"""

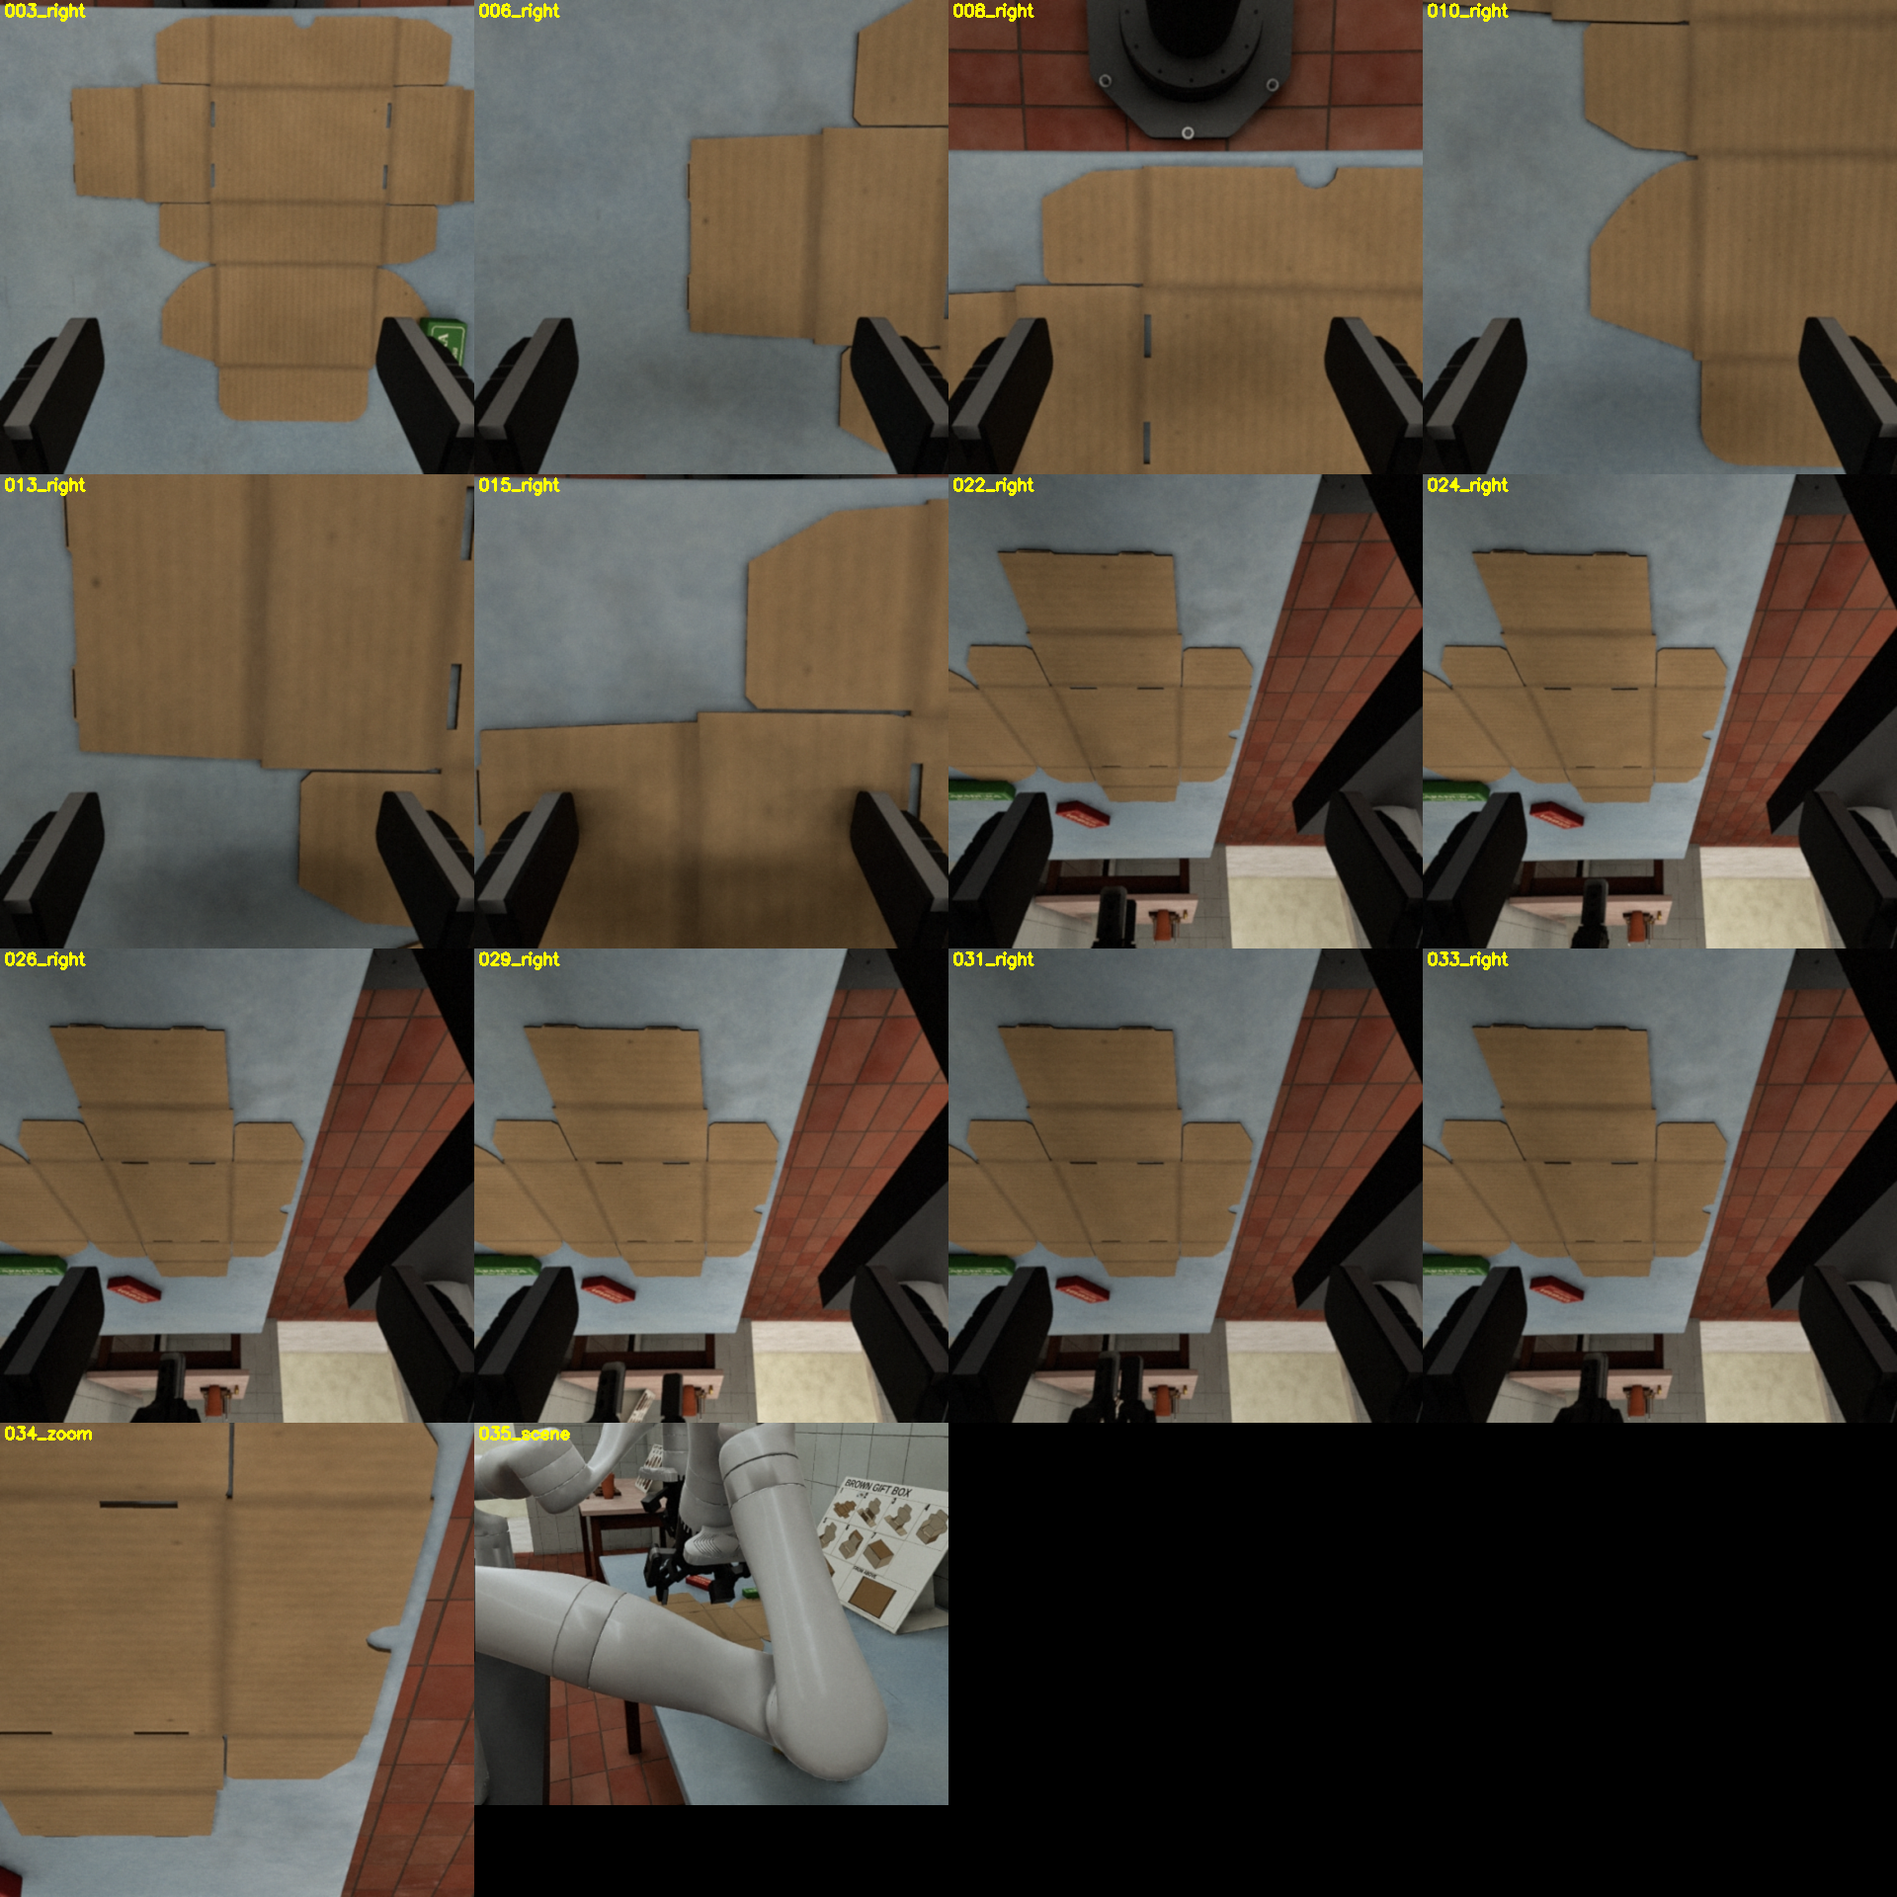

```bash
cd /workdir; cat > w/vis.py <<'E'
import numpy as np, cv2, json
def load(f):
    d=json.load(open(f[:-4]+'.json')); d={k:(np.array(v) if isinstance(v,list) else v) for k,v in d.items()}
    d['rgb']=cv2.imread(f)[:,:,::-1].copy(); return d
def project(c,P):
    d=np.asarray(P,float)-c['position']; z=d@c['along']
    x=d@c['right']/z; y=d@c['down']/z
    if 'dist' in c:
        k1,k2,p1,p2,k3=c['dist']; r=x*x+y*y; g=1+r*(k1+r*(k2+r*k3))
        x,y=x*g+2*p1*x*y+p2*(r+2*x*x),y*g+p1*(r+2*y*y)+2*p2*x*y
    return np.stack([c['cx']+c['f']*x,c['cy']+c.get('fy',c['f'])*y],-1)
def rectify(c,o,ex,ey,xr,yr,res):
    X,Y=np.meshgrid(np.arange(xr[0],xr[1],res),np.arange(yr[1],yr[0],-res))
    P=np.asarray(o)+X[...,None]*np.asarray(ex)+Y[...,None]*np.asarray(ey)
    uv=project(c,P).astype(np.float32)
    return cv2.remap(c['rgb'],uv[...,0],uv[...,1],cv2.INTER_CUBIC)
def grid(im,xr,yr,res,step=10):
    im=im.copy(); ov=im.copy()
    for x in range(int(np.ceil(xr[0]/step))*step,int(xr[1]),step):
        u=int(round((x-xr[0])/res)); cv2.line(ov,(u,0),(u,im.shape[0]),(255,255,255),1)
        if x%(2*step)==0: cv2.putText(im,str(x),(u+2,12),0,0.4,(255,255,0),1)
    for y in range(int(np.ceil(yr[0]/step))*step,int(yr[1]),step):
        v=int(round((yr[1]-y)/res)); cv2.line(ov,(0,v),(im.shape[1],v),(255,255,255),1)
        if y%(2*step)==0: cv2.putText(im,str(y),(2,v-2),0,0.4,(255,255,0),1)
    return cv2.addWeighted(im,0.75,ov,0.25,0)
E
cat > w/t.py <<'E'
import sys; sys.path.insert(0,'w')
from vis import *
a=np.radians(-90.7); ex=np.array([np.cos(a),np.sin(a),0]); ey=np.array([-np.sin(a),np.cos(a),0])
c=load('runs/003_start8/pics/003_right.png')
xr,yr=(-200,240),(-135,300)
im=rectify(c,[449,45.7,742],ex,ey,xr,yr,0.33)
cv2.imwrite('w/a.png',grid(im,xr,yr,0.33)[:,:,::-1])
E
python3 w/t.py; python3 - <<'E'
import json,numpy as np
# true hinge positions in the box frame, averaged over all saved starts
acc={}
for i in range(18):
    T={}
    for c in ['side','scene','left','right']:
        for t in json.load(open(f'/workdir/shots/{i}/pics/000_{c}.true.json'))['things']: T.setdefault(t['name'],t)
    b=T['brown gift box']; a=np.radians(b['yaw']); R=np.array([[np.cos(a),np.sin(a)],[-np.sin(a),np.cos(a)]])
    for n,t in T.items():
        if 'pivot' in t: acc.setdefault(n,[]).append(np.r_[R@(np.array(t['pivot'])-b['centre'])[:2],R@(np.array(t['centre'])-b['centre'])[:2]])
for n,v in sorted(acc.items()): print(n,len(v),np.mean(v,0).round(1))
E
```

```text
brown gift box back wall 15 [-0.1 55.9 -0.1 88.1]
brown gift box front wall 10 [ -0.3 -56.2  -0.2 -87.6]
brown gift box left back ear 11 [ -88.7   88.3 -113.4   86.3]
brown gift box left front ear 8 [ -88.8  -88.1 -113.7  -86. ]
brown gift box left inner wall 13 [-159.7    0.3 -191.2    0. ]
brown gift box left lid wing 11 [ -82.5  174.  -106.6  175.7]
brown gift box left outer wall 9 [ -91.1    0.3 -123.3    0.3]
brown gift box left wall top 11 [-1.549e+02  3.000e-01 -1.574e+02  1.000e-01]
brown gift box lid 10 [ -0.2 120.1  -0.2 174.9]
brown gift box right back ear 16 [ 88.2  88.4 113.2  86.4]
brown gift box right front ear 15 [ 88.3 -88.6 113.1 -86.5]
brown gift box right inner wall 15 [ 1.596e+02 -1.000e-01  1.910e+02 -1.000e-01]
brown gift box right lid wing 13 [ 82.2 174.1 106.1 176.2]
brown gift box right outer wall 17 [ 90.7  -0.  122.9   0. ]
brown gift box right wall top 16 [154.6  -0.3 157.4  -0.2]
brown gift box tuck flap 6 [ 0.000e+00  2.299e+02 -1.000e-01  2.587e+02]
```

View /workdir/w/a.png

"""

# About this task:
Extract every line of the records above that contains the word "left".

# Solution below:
    for c in ['side','scene','left','right']:
brown gift box left back ear 11 [ -88.7   88.3 -113.4   86.3]
brown gift box left front ear 8 [ -88.8  -88.1 -113.7  -86. ]
brown gift box left inner wall 13 [-159.7    0.3 -191.2    0. ]
brown gift box left lid wing 11 [ -82.5  174.  -106.6  175.7]
brown gift box left outer wall 9 [ -91.1    0.3 -123.3    0.3]
brown gift box left wall top 11 [-1.549e+02  3.000e-01 -1.574e+02  1.000e-01]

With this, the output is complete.